Sunday, September 23, 2012

Out of Oz by Gregory Maguire

"They could not cross the carpet to take each other in their arms.  Maybe someday, but not today"  More of their childhoods had to be stolen, yet, for that to happen - or maybe some of it returned to them.  The charmless future would show them if, and when, and how."

"I mustn't keep you, dear.  And I have much to attend to myself.  I just so wanted to know if it was true, and now I know.  Maybe Elphaba will come back one day, or maybe she won't, but in the meantime I have known you.  That will see me through, I do believe."

"She would make no plan but this: to move out into the world as a Bird might, and to perch on the edge of everything that could be know.  She would circle herself with water below and with sky above.  She would wait until there was no stink of Oz, no breath of it, no wight of it on any horizon no matter how high she climbed.  And then she would let go of the book, let it plunge into the mythical sea.
Live life without grasping for the magic of it.
Turn back, and find out what that was like; or turn forward, and learn something new.
A mile above anything known, the Girl balanced on the wind's forward edge, as if she were a green flick of the sea itself, flung up by the turbulent air and sent wheeling away."
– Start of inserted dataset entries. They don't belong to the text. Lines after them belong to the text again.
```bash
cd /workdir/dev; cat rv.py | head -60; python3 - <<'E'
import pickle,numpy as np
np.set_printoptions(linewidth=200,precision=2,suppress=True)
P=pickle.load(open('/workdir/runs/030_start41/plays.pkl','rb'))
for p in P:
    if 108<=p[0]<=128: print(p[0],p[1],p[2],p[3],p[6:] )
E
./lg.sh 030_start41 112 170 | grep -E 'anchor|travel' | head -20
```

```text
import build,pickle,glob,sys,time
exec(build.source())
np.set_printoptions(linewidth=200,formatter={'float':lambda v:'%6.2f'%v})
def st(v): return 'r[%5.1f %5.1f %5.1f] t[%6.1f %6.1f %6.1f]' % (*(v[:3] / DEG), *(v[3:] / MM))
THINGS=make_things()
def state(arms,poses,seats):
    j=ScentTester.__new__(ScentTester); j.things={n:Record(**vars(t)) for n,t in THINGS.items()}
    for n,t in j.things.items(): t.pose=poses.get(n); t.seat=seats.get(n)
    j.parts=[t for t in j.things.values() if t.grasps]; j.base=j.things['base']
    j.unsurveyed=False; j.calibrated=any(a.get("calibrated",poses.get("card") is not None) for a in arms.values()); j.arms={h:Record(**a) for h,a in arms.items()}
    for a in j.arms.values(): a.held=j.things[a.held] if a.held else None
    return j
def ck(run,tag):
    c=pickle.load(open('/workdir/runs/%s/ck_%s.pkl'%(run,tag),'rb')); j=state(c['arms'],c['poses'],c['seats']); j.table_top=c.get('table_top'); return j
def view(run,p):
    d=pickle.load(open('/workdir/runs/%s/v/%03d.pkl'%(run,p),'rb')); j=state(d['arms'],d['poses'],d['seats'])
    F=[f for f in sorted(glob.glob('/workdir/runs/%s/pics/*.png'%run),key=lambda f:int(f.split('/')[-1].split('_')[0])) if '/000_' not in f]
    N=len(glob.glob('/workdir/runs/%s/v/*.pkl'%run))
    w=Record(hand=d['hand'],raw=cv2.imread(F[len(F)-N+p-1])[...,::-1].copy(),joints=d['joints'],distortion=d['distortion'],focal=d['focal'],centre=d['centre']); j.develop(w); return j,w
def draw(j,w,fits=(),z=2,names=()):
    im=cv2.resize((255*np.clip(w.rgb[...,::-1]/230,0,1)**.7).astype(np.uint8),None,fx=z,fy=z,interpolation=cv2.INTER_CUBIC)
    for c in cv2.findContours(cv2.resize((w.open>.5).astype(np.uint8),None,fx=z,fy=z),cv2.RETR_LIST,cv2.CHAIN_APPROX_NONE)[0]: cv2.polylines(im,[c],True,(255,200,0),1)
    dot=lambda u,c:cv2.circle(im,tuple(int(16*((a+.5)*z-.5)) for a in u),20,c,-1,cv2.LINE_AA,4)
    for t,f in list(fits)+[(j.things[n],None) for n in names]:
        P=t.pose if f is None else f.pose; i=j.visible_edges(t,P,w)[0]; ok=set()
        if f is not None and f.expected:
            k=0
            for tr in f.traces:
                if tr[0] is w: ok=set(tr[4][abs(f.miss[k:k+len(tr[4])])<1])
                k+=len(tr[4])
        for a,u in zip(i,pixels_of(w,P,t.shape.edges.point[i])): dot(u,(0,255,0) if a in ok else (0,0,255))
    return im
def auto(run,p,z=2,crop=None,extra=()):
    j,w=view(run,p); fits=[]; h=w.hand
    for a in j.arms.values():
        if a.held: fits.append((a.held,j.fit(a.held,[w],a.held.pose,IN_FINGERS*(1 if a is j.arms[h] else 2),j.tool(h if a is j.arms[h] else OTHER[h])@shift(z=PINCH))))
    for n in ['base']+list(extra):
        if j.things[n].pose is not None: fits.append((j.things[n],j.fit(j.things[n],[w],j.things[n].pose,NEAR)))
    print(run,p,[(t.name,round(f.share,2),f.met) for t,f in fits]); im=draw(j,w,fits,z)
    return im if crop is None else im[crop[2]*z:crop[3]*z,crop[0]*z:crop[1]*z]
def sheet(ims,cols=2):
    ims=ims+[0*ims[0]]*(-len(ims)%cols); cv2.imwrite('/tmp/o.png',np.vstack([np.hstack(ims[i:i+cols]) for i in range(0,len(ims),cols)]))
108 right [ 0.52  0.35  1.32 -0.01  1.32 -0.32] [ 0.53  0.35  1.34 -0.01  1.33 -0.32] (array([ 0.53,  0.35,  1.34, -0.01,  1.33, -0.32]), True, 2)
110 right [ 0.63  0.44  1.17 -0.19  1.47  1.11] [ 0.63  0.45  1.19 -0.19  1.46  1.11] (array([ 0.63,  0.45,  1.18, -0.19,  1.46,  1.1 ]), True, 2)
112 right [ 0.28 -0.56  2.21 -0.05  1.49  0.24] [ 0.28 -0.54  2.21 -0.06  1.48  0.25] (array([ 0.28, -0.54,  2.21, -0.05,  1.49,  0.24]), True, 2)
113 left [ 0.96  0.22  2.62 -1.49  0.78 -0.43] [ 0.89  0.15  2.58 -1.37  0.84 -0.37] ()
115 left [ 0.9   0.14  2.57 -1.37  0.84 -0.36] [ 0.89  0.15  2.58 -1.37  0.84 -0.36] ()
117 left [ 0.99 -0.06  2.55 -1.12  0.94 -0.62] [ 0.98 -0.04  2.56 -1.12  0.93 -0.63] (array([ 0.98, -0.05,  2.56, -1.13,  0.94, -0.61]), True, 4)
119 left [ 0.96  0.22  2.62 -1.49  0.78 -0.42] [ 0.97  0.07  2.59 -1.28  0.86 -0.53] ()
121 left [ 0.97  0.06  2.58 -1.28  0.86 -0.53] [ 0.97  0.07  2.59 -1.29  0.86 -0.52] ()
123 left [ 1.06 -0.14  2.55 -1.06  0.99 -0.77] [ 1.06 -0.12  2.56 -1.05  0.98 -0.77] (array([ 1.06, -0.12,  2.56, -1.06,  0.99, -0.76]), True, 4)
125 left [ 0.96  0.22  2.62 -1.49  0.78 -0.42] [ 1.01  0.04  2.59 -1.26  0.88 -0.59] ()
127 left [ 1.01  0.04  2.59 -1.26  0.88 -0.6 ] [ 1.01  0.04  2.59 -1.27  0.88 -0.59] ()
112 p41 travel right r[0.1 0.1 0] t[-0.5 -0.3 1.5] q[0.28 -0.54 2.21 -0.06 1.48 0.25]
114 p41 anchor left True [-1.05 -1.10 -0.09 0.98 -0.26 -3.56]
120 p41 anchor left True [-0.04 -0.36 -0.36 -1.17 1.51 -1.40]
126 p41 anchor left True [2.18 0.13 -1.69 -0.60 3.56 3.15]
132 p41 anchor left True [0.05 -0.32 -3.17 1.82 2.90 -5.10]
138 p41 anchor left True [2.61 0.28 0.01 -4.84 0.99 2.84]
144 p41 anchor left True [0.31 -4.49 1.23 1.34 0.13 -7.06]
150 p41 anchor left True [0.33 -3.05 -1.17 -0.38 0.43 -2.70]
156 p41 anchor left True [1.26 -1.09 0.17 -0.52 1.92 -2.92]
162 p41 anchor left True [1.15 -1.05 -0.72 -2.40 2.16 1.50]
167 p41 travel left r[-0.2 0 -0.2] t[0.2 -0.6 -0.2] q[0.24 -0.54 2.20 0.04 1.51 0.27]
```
"Oz at sunrise.  What one makes out, from any height, are the outlines.  The steel-cut peaks of the Great Kells, the pudding hills of the Madeleines.  The textured outcroppings of Shiz, Bright Lettins, the Emerald City...This is a roughed-out landscape only coming into life.  A map done in smudged pencil, a first draft.  Much to be filled in when light arrives.  But thank you, Mr. Baum, for leaving the map where I could find it.
Watching the world wake up, dress itself in the dark, take on its daily guise, reminds me of how we fathom human character when we encounter someone at a distance, at a gallop, in the shadows.  We get no more than a quick glance at the man on the street, the child in the woods, that witch at the well, the Lion among us.  Our initial impression, most often, has to serve.
Still, that first crude glimpse, a clutch of raw hypotheses that can never be soundly clinched or dismissed, is often all we get before we must choose whether to lean forward or to avert our eyes.  Slim evidence indeed, but put together with mere hints and echoes of what we have once read, we risk cherishing one another.  Light will blind us in time, but what we learn in the dark can see us through.
To read, even in the half-dark, is also to call the lost forward."




This is the fourth and final volume of Gregory Maquire's "The Wicked Years," an interesting twist on L. Frank Baum's "Wizard of Oz" children's book serious.  The first volume tells the tale of Elphaba, who eventually becomes known as the wicked witch of the west.  "Out of Oz" is the story of Rain, Elphaba's grand-daughter, in the mist of a great civil war in Oz.

These books are one of the best series I have read!  I love Gregory Maguires unique storytelling abilities to capture a world reads already know and turn them into something else entirely.  The second and third volumes took me a little longer to get through then the first (which I've read at least three times already), but reading the final volume made it completely worth it!

This book was #7 on my top ten list of 2012.